Comprehensive analysis of structural and sequencing data reveals almost unconstrained chain pairing in TCRαβ complex
Fig 7
Characteristic residue contacts of MAIT TCRs.
a. Scatter-plot of amino acid pair enrichment at contacting residues for the Jα gene choice of MAIT T-cells versus overall enrichment observed for given contact residues in the PairSEQ dataset.

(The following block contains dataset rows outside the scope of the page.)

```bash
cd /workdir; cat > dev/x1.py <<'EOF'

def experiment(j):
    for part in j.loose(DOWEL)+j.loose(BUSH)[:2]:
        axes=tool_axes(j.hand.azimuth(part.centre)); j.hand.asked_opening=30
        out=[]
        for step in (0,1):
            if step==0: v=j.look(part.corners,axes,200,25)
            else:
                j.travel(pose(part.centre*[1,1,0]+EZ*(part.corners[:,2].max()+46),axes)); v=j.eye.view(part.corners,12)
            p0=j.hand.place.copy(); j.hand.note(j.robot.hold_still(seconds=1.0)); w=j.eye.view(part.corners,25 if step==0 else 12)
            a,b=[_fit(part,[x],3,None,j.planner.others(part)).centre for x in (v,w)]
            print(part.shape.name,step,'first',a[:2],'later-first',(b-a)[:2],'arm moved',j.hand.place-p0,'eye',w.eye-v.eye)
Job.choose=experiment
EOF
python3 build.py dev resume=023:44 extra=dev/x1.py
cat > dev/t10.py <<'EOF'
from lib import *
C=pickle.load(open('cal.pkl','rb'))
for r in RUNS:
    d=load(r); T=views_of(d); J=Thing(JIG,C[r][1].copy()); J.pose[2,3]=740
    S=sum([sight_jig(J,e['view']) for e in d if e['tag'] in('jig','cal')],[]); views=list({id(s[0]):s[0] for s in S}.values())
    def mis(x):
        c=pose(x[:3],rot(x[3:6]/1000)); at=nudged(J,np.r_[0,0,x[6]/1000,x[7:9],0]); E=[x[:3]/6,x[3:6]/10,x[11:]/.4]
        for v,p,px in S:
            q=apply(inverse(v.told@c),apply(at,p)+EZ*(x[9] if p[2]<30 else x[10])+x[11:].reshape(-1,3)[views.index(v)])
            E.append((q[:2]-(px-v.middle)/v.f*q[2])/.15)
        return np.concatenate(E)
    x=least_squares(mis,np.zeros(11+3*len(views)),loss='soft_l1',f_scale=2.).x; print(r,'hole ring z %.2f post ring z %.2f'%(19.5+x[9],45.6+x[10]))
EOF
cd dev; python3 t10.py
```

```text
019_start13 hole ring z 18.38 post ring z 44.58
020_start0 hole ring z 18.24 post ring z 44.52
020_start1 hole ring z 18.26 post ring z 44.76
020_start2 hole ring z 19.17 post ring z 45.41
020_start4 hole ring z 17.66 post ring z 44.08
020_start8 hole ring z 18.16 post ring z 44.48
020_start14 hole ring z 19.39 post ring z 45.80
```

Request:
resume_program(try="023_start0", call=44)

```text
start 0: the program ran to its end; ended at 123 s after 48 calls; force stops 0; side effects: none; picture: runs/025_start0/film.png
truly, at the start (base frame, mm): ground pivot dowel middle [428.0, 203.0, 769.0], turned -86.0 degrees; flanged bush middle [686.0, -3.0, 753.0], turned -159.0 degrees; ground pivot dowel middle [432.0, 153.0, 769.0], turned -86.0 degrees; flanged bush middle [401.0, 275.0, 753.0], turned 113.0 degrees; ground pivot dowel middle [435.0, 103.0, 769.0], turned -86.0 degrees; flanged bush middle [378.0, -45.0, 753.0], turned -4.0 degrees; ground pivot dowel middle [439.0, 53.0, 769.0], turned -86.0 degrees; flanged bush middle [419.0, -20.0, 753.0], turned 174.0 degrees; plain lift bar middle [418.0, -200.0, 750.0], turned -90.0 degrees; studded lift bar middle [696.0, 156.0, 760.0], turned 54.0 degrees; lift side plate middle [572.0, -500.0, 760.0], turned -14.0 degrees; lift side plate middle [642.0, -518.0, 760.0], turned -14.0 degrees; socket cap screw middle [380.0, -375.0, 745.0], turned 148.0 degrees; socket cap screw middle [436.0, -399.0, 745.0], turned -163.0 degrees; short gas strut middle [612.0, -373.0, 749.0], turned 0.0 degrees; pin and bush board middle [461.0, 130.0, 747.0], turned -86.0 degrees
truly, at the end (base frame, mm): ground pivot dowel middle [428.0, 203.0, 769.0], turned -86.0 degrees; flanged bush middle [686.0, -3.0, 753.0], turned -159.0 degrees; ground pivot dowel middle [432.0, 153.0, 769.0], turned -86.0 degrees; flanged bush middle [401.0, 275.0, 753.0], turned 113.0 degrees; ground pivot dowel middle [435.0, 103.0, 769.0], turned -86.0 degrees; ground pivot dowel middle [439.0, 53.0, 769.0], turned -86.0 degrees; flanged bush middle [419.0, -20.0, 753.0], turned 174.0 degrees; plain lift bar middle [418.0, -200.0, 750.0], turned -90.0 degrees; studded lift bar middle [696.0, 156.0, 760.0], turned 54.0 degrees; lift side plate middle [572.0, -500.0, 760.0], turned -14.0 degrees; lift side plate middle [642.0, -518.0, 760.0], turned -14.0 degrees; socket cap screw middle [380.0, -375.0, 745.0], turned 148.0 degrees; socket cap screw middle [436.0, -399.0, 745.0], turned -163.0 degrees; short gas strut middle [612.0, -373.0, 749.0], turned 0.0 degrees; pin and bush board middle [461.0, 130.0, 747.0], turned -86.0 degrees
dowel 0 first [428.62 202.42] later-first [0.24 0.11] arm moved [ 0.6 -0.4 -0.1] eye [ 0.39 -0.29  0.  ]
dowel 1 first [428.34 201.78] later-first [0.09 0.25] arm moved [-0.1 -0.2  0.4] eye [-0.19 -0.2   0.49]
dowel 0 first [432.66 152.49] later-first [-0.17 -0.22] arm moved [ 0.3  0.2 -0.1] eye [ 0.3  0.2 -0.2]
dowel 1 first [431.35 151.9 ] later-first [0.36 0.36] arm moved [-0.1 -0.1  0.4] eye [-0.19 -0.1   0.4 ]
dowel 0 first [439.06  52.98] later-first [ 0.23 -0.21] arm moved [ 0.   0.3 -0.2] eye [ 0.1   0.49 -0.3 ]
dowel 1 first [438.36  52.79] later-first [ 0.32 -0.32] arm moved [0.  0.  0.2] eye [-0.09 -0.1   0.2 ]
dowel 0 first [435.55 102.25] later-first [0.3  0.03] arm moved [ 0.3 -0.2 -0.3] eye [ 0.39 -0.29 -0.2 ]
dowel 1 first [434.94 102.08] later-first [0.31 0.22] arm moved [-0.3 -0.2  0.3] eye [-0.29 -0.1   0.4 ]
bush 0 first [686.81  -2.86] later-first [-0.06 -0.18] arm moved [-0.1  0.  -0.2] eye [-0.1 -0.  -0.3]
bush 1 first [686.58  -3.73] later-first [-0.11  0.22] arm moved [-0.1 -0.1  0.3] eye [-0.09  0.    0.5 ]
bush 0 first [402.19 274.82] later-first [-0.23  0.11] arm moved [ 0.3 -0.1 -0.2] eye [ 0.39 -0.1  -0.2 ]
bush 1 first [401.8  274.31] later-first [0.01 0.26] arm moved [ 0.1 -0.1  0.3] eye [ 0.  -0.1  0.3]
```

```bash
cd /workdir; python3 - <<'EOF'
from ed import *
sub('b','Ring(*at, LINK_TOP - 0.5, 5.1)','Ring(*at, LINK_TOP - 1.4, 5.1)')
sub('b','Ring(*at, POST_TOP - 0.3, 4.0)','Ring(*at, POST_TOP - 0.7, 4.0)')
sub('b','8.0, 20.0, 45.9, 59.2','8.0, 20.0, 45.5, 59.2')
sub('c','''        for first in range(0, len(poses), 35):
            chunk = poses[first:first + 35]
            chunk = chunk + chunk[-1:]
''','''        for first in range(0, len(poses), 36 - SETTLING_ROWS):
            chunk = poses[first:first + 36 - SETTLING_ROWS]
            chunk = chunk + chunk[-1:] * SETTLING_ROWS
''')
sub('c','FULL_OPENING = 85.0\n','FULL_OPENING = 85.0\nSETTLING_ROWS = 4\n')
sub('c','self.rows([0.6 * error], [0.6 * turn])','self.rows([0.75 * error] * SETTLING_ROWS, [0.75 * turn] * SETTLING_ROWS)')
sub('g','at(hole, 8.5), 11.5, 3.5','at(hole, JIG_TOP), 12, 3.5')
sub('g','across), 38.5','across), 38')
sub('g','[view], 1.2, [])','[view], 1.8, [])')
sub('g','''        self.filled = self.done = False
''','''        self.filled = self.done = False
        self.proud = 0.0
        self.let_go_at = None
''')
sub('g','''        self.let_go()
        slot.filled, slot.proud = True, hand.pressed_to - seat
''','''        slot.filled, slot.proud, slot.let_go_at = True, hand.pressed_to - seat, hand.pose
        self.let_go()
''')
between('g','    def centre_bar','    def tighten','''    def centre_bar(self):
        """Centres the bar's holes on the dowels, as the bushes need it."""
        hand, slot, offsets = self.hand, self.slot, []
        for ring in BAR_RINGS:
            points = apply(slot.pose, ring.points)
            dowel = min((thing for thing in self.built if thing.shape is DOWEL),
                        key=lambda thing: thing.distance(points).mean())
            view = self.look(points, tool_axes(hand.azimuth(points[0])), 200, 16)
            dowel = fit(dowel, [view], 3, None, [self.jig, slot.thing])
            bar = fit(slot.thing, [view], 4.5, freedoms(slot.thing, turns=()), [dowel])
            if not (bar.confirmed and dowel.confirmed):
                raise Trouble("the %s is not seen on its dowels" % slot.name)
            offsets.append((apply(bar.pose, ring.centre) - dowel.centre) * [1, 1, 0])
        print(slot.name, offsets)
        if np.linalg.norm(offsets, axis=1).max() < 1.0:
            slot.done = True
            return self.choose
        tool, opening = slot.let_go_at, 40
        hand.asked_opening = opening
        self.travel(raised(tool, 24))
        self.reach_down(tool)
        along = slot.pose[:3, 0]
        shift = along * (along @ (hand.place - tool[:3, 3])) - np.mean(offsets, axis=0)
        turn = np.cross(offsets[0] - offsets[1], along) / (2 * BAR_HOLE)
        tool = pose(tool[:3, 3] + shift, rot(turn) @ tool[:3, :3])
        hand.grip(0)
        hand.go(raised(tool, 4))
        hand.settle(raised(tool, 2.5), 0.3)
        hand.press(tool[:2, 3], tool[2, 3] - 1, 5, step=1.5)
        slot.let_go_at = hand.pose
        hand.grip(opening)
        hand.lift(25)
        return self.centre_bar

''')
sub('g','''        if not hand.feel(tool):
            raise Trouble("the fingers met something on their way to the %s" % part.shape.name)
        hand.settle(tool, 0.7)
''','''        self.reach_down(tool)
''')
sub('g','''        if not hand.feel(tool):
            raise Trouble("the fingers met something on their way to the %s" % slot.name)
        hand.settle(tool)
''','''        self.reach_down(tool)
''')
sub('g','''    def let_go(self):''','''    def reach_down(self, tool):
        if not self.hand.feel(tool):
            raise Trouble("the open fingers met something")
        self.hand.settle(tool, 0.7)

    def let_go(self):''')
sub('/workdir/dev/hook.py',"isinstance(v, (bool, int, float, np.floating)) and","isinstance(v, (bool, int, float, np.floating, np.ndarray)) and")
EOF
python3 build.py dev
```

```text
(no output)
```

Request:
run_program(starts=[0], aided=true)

Y axis shows the log ratio of amino acid pair probabilities for VαJαVβ combinations corresponding to MAIT T-cells and those with a free choice for the Jα gene. X axis shows observed to expected amino acid pair count ratio at contacting residues in the PairSEQ dataset. Residue pairs with enriched amino acid pairs coming from MAIT Jα gene choice (y > 0.25, corresponding to ~19% increase in frequency) are colored in red and labeled. Not that overall enrichment for corresponding amino acid pairs in the PairSEQ dataset is relatively moderate (x < 0.125, corresponding to ~9% increase in frequency). b.-d. Structural data showing Glutamine (GLN, Q) at α108 and Tyrosine (TYR, Y) at β55 interacting with an Arginine (ARG) of MHC alpha-1 helix domain in the MAIT:MR1 complex. MR1 complex structures are shown in b (4pj7) and c (5u1r), d shows an non-MAIT TCR (having the same amino acids at α108 and β55) in complex with MHCI (4jry). Polar contacts between GLN:ARG and TYR:ARG are shown with dotted lines in b and c, but are absent in d. PDB structure chain coloring: green for MHC, yellow for TCRα and pink for TCRβ; antigen peptide in d is shown with purple.